Brief Title: Web-based Implementation for the Science of Enhancing Resilience Study
Sponsor: Stanford University
Organization:

Study Overview

Official Title: Web-based Implementation for the Science of Enhancing Resilience Study
Status: COMPLETED
Status Verified Date: 2023-02
Last Known Status: None
Delayed Posting: No
If Stopped, Why?: Not Stopped
Has Expanded Access: False
If Expanded Access, NCT#: N/A
Has Expanded Access, NCT# Status: N/A
Acronym: WISER
Brief Summary: Resilience means a healthcare provider's ability to cope, recover, and learn from stressful events, as well as their access to resources that promote health and well-being. Neonatal intensive care unit (NICU) health professionals' need to have particularly good resilience, because their work is extremely stressful and their patients, fragile preterm infants, require their undivided attention. The investigators propose a feasible and engaging intervention to enhance resilience among NICU health professionals promoting their ability to provide safe care.
Detailed Description: Optimizing provider well-being is critical to the delivery of safe and high quality care to the most vulnerable of patients: very preterm babies.

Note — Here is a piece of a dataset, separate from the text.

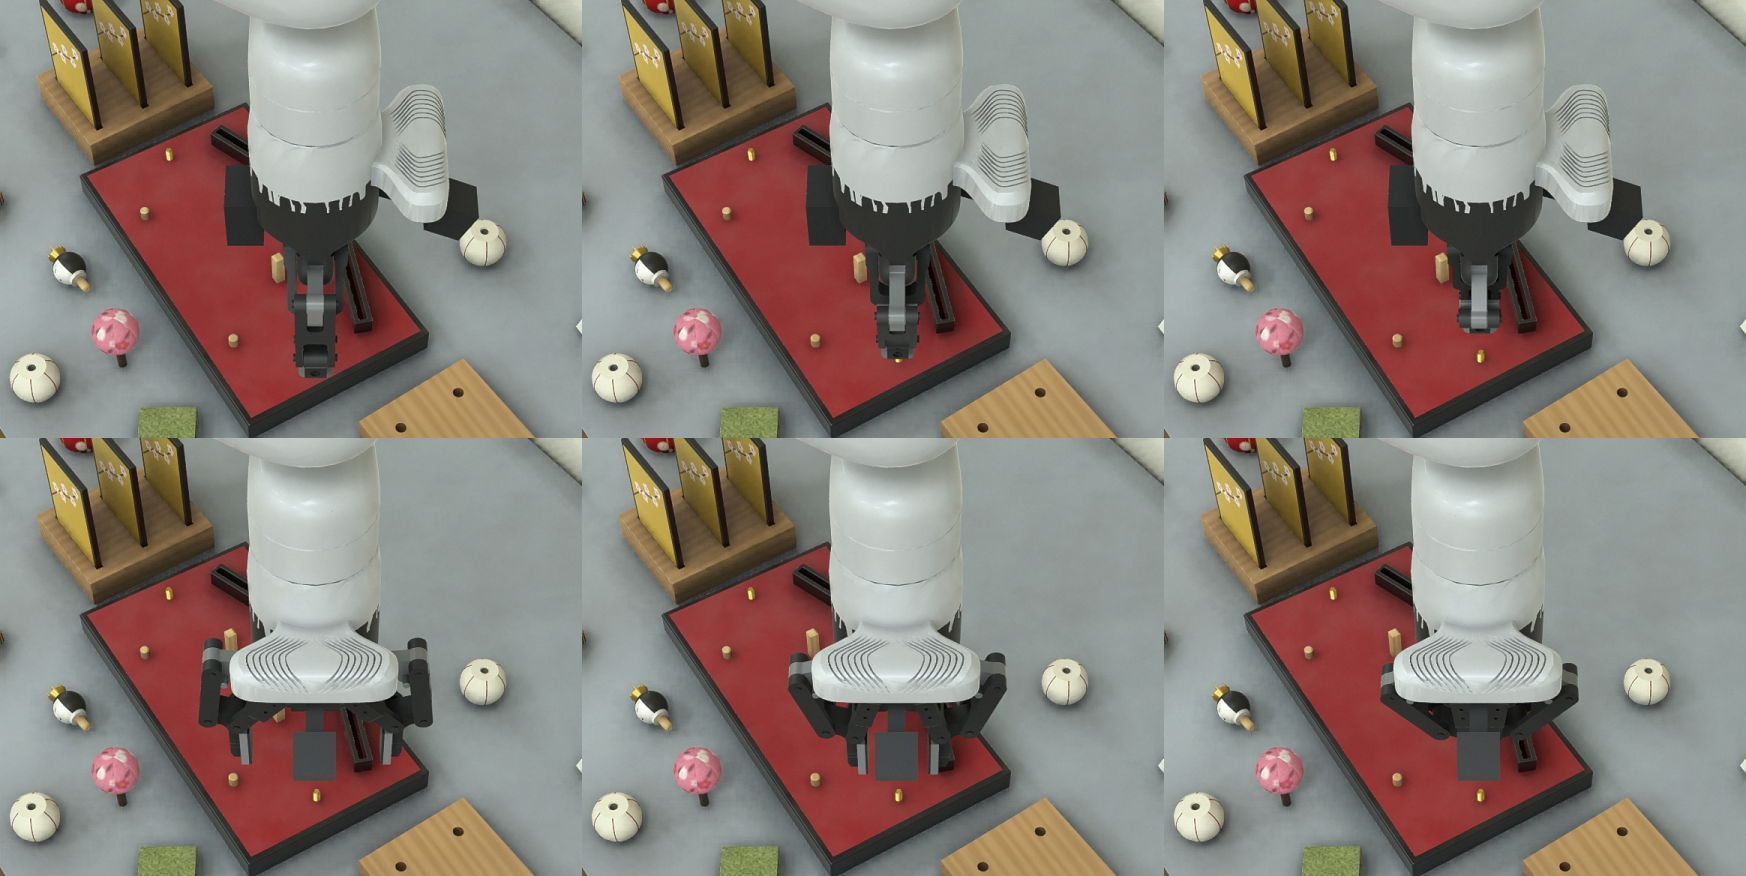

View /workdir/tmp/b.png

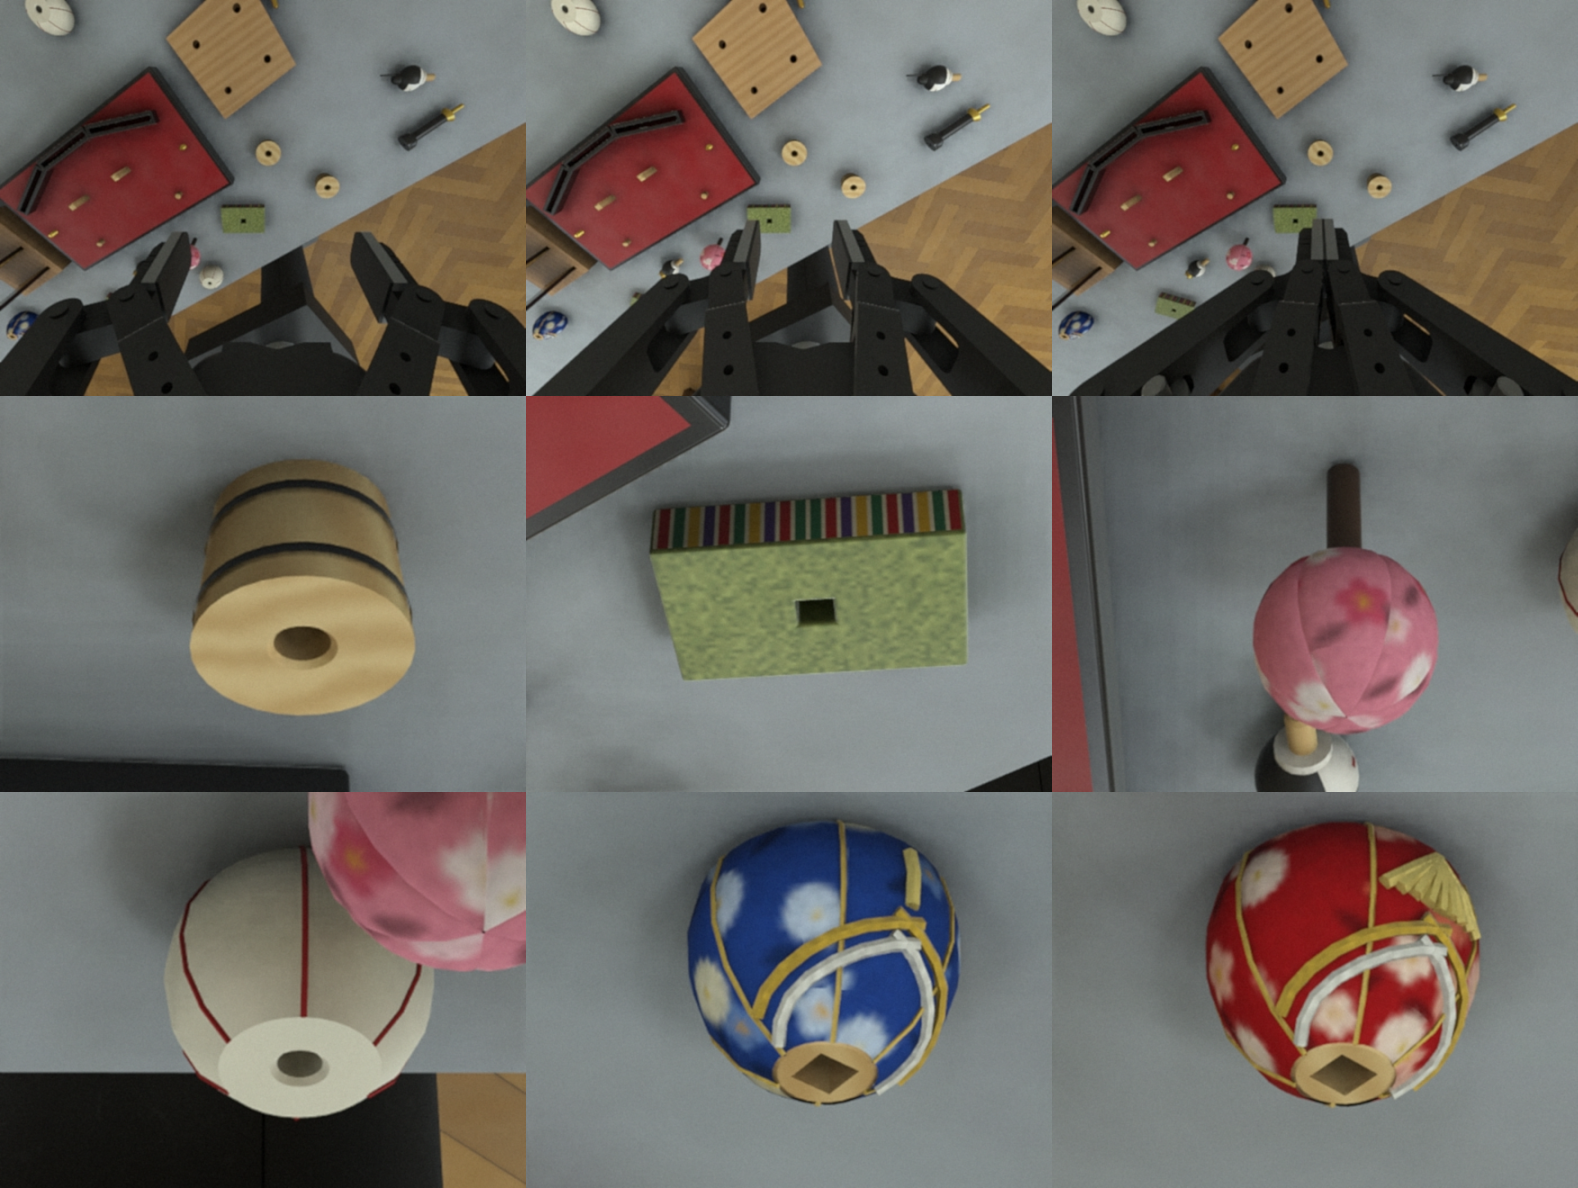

Major innovative objectives of this proposal include testing the Web-based Implementation for the Science of Enhancing Resilience (WISER) program's effectiveness in enhancing resilience among Neonatal Intensive Care Unit (NICU) health workers, evaluating its effect on unit safety culture, and examining its effect on clinical outcomes in preterm infants. The WISER program is an established but low-intensity yet engaging intervention, which integrates education and behavior modification to boost provider well-being and resilience in order to create an organizational environment which prevents patient harm.

Care for the more than 50,000 very low birth weight (VLBW; \< 1500 gm) infants born annually in the United States is challenging and expensive. Quality of care and outcomes vary widely. Increasing technical demands and patient acuity have pushed burnout among health workers to the breaking point. The few tested interventions that improve caregiver resilience lack feasibility for widespread adoption. This study is designed to achieve the following aims:

1. Test the effectiveness of WISER in improving NICU health professional resilience;
2. Test the effectiveness of WISER in improving patient safety and organizational outcomes;
3. Test the sustainability of WISER; and
4. Describe the barriers and facilitators of the WISER program.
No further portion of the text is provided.